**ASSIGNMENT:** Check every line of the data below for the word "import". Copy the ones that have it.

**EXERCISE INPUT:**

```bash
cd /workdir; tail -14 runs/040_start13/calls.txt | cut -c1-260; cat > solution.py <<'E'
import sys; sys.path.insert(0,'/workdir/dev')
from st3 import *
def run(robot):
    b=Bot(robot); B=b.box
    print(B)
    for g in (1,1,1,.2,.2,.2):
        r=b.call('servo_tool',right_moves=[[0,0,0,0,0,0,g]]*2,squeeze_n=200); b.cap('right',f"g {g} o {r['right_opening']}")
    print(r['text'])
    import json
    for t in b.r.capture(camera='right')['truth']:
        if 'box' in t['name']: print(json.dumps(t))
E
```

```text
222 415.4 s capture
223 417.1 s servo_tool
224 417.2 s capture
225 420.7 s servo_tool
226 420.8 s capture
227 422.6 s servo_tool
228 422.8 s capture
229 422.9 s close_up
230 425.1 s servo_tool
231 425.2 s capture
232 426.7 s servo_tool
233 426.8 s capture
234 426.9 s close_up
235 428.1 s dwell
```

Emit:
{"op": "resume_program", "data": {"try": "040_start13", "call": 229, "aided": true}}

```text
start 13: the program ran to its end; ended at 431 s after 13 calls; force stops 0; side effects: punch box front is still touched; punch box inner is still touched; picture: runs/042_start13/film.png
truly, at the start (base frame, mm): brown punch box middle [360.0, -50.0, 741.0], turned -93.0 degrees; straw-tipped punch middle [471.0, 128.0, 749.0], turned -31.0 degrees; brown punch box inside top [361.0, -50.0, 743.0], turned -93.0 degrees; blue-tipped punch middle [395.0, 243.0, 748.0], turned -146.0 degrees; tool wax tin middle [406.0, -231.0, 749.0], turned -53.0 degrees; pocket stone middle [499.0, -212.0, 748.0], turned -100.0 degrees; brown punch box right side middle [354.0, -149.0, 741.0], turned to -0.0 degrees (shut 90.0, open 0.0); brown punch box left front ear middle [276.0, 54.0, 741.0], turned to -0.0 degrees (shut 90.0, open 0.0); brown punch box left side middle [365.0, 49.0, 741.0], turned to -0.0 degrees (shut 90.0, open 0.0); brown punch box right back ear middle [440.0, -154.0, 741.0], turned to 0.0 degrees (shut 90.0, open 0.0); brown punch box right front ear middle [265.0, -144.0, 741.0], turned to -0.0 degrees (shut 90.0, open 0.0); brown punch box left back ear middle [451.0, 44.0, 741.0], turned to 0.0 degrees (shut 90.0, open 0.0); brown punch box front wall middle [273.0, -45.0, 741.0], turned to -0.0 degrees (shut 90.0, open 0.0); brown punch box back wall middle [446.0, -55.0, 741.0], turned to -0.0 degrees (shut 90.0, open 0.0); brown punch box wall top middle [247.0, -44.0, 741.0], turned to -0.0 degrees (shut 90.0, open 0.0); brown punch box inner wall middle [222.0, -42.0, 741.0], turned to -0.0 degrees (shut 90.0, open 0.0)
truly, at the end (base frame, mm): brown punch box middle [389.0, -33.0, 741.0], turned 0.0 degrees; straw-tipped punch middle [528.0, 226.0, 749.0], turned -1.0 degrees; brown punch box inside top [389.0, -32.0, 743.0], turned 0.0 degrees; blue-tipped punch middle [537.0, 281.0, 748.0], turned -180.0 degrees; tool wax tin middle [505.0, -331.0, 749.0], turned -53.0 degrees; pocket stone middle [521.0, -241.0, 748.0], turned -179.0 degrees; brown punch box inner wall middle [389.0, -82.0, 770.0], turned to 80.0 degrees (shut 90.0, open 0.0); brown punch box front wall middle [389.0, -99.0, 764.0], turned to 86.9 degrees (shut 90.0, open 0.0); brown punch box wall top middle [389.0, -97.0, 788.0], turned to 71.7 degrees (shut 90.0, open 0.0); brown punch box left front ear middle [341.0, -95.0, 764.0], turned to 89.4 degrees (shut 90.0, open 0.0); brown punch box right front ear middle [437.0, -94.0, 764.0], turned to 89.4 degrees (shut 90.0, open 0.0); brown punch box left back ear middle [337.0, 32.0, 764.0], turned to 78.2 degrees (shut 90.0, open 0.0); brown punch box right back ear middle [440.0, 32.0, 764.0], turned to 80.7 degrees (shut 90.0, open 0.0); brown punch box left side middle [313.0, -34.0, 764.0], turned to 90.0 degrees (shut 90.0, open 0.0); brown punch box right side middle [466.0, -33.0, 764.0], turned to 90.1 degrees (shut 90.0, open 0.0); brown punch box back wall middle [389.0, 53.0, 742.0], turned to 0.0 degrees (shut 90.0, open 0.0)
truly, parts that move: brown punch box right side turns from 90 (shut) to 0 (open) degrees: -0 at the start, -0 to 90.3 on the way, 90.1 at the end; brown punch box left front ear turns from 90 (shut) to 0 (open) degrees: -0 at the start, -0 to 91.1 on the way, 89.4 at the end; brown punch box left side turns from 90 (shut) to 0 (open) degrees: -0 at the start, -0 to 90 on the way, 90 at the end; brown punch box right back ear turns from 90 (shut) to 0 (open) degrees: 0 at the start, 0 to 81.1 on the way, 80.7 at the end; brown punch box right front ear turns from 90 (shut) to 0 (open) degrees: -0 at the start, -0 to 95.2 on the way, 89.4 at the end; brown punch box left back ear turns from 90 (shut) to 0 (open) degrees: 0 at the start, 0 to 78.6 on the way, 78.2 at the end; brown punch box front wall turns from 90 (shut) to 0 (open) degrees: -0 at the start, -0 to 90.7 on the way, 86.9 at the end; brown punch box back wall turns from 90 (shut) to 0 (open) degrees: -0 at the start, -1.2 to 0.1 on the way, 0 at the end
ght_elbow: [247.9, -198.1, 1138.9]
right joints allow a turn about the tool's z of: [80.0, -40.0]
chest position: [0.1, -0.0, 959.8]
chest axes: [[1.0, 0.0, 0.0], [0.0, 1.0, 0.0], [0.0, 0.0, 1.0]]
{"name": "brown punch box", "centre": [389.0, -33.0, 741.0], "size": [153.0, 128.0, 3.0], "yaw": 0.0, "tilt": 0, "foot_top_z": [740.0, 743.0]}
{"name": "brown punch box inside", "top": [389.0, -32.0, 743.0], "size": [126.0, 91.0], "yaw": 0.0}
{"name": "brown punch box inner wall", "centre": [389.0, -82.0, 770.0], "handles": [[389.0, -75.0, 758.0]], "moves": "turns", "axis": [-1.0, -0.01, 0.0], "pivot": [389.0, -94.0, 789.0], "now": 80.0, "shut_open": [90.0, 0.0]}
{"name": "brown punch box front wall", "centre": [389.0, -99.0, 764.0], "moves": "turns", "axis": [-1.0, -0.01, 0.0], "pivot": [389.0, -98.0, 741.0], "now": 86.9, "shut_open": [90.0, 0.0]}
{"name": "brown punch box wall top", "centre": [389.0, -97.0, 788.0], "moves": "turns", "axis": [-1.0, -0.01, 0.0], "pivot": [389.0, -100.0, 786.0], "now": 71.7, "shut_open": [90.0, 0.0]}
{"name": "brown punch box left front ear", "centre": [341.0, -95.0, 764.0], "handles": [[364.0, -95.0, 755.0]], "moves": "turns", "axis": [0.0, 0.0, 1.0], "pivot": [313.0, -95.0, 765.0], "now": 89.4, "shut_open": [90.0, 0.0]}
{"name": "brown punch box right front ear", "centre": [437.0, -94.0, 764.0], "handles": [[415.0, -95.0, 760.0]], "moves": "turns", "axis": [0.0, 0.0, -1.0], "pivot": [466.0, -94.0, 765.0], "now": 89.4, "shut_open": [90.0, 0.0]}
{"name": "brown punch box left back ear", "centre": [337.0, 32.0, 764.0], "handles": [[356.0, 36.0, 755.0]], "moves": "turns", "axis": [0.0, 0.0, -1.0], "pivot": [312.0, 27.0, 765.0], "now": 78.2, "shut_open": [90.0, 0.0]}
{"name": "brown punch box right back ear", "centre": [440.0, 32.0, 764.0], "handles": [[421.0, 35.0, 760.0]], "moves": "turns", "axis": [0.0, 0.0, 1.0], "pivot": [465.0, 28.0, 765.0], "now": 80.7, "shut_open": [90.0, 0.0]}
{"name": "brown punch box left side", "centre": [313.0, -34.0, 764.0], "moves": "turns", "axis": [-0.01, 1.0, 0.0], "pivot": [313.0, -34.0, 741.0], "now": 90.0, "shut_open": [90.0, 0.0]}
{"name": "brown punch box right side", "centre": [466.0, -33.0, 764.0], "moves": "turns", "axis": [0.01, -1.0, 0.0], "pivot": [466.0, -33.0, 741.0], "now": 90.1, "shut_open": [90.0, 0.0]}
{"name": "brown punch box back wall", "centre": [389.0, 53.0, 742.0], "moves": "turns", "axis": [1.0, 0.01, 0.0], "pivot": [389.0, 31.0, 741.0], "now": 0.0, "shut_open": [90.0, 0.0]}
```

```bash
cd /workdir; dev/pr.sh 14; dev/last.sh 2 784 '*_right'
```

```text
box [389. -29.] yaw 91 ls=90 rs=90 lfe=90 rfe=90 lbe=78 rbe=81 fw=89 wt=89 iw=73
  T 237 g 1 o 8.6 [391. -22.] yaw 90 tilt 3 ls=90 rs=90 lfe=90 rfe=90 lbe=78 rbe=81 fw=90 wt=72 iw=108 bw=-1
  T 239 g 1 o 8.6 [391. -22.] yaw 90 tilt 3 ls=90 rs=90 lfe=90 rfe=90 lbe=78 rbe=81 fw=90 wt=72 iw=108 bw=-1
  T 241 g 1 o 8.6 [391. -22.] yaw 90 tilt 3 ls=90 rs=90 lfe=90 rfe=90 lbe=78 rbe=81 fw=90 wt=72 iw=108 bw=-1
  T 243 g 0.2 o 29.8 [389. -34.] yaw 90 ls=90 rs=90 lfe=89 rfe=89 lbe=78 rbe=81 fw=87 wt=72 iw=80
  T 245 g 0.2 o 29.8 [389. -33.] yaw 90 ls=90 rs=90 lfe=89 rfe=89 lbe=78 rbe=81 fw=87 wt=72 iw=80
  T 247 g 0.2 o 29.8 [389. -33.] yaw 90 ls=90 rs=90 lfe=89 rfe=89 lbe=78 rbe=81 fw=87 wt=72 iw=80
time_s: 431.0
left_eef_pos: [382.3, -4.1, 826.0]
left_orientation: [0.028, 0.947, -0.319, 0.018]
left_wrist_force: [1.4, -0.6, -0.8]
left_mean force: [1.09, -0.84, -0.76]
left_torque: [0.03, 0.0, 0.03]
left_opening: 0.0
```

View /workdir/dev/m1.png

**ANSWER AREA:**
import sys; sys.path.insert(0,'/workdir/dev')
from st3 import *
    import json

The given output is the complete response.